Laval is in the Mayenne!

Ok so this is an update text and will keep the black and white format . I have several posts with pictures on Laval in my blog and this one was sort of an introduction to the city we like. Hope you enjoy the post and again thanks for reading me over the years!

And on a very rainy even grail and humid evening in my gorgeous Morbihan , I bring something close by again. This is the Mayenne dept 53 and Laval is the city. A nice one and my old boss native town lol! nice guy…Laval is in the Pays de la Loire and about 300 km from Paris. It was historically in the province of Maine, in the Breton and Angevin frontiers and not far from Normandie.

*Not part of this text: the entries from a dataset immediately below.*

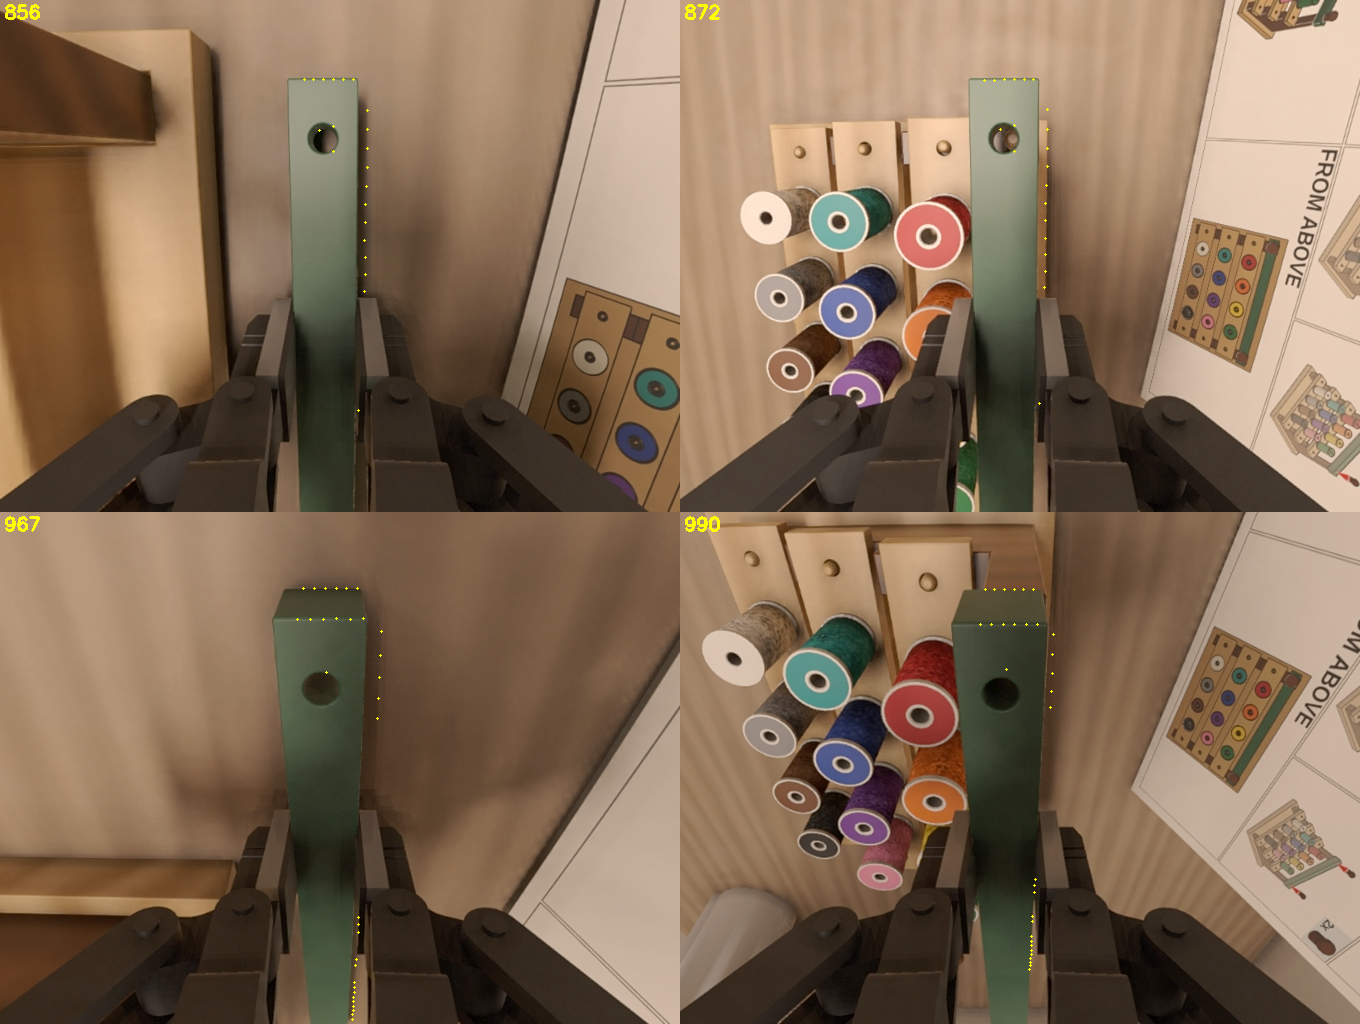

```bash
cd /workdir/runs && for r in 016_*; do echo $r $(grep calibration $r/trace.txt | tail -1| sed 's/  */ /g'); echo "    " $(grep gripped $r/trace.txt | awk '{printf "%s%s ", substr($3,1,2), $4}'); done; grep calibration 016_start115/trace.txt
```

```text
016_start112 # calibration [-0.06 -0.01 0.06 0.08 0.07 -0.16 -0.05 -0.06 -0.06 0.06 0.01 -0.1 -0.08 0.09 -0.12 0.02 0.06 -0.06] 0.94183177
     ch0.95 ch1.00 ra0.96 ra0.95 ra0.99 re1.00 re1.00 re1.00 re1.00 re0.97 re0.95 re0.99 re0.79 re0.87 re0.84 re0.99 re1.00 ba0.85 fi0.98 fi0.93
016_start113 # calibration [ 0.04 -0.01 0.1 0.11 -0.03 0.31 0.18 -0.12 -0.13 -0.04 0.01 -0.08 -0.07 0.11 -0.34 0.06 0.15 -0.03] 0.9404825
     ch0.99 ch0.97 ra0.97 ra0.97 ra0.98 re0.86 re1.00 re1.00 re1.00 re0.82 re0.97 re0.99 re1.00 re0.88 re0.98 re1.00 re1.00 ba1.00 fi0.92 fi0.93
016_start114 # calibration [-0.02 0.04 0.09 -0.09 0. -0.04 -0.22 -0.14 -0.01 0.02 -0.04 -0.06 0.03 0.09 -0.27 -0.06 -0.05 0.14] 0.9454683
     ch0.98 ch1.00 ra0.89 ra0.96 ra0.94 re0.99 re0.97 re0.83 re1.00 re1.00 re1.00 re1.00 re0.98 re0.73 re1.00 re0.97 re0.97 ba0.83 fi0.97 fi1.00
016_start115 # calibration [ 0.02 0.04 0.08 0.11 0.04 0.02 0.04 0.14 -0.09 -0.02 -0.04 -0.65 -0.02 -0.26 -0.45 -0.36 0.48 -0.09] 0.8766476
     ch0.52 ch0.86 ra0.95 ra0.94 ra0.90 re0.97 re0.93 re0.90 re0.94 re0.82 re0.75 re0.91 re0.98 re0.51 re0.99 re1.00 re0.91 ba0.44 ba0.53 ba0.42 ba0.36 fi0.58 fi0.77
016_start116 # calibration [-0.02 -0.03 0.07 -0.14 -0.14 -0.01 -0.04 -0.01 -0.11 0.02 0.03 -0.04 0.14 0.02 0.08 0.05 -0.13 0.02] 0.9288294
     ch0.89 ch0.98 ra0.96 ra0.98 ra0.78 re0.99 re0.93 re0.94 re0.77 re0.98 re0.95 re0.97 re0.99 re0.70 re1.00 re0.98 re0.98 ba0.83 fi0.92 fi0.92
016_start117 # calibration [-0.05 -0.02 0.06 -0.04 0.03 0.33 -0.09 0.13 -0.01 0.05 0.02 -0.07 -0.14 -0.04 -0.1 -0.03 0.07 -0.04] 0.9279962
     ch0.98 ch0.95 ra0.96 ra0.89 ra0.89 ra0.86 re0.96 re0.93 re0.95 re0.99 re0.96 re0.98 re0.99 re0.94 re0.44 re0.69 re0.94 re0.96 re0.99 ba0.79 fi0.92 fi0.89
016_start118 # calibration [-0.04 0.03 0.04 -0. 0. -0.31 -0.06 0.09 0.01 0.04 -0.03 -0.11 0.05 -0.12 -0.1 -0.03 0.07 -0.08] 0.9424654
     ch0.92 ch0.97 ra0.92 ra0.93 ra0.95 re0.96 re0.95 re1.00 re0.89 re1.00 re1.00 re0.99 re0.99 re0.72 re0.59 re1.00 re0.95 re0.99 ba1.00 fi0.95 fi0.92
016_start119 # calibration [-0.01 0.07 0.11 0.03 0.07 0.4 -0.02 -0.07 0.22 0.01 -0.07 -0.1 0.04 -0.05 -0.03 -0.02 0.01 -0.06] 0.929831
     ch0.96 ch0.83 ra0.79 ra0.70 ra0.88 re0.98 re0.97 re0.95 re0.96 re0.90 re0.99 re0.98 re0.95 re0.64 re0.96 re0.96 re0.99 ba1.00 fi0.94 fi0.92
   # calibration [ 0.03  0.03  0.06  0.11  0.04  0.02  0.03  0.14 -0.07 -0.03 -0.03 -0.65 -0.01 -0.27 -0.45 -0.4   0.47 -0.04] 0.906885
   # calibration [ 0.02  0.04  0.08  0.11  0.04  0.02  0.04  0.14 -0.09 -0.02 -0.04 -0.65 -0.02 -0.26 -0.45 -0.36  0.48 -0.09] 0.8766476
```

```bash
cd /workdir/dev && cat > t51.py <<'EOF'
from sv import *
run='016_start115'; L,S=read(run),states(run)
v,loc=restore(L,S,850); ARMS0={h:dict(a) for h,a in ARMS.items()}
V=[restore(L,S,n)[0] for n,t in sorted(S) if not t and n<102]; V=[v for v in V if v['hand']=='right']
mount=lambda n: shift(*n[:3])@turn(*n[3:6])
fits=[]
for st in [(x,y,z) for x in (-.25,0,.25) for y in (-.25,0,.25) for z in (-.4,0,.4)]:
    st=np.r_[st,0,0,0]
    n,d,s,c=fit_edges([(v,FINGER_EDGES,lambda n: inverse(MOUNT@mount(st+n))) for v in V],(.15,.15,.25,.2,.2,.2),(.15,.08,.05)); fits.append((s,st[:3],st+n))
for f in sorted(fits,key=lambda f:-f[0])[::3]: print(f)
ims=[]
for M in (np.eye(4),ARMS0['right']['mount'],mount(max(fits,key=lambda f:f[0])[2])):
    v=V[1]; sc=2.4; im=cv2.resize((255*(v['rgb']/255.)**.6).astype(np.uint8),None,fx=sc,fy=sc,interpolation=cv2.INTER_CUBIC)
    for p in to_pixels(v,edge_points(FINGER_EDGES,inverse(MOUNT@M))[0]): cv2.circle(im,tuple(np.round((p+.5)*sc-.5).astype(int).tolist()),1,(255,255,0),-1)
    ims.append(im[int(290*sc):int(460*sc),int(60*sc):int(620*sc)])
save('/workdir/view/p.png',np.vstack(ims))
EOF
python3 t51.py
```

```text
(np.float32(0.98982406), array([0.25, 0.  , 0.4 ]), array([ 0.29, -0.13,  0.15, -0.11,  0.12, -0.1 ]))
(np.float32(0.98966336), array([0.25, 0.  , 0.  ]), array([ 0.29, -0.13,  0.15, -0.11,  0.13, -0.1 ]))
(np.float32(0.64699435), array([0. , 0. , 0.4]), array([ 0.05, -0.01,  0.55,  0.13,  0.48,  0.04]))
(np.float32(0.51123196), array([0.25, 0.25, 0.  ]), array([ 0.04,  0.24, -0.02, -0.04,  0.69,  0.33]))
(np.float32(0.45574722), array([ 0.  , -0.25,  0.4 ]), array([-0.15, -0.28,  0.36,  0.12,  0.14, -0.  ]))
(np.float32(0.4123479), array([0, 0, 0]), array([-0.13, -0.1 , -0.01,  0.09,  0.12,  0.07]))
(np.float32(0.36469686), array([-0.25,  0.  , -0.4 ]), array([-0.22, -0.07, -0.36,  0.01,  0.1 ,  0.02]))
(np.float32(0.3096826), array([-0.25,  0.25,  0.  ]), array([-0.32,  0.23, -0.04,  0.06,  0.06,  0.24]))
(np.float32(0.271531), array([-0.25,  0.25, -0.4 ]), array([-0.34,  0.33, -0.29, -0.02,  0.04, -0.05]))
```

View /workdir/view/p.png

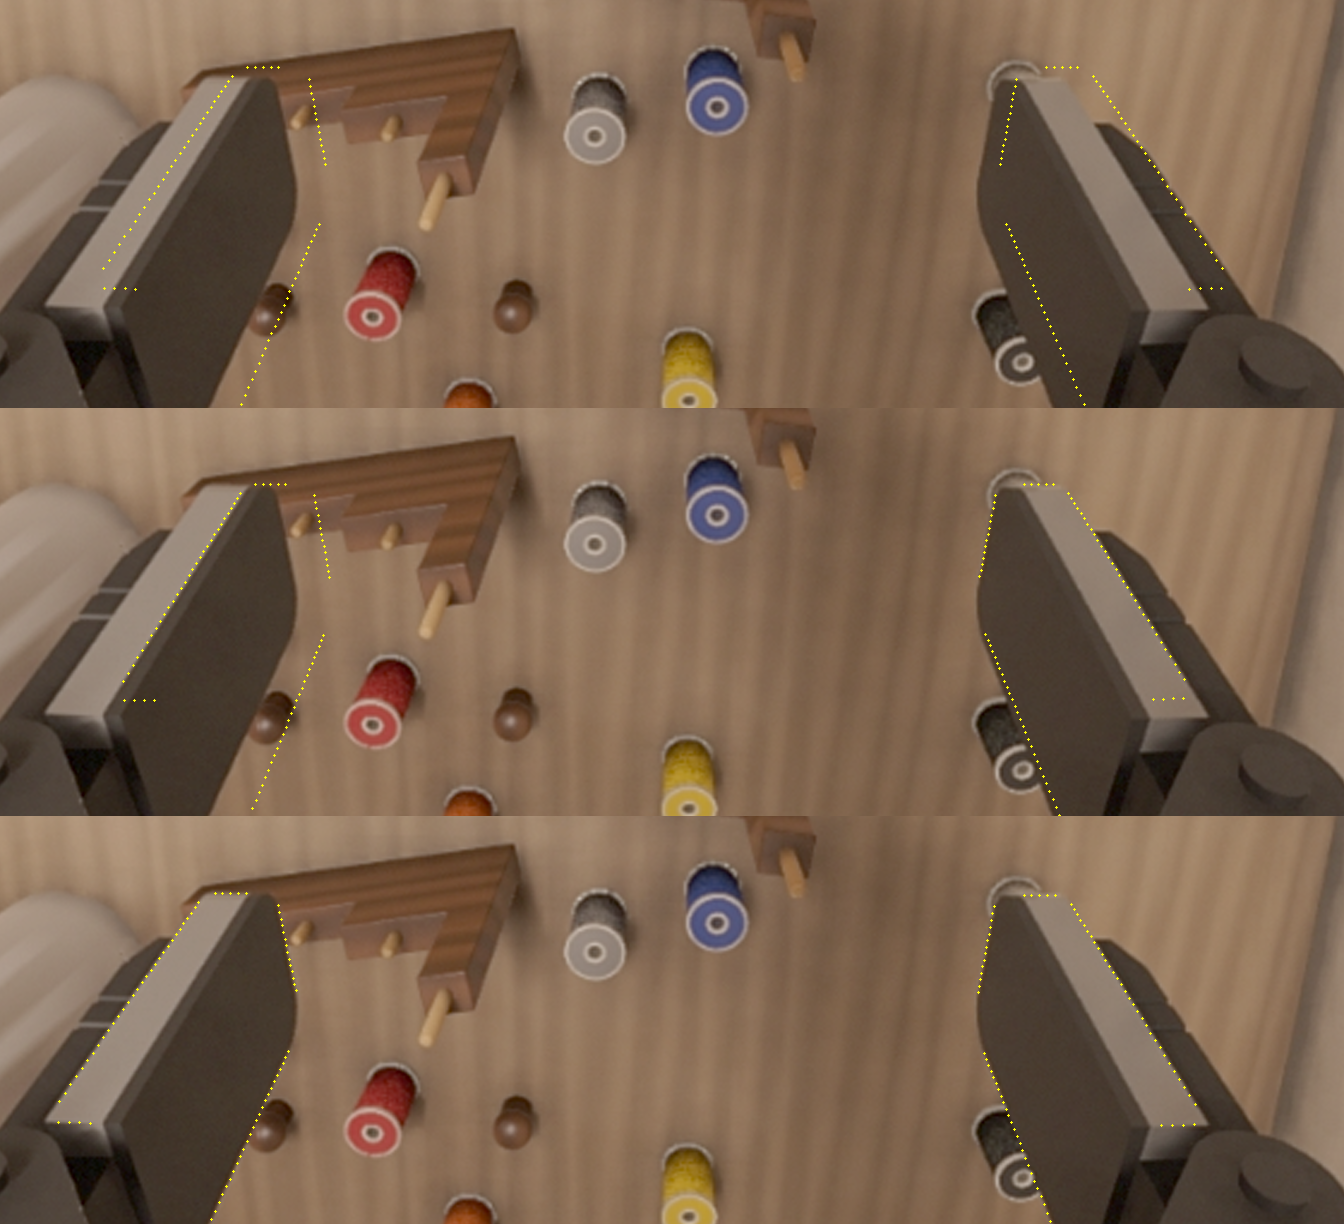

Laval is on the road axis linking Paris to Brest on the autoroute A81 and on the rail lines of Paris Montparnasse to Brest, been the gare de Laval served by the TGV Atlantique. It is also served by the TER Pays de la Loire going between Rennes and Le Mans or Nantes. You passed by quaint towns like Ernée and Craoin and even Fougéres. The course of the Mayenne river goes along the N162 road connecting Laval to Mayenne and even Angers. The road D31 connects Laval with Fougéres and Ernée. These cities I go thru many times on my runs to Paris. Locally, the bus service is handle by TUL and on the department of the Mayenne by Pégase, but never taken them so verify.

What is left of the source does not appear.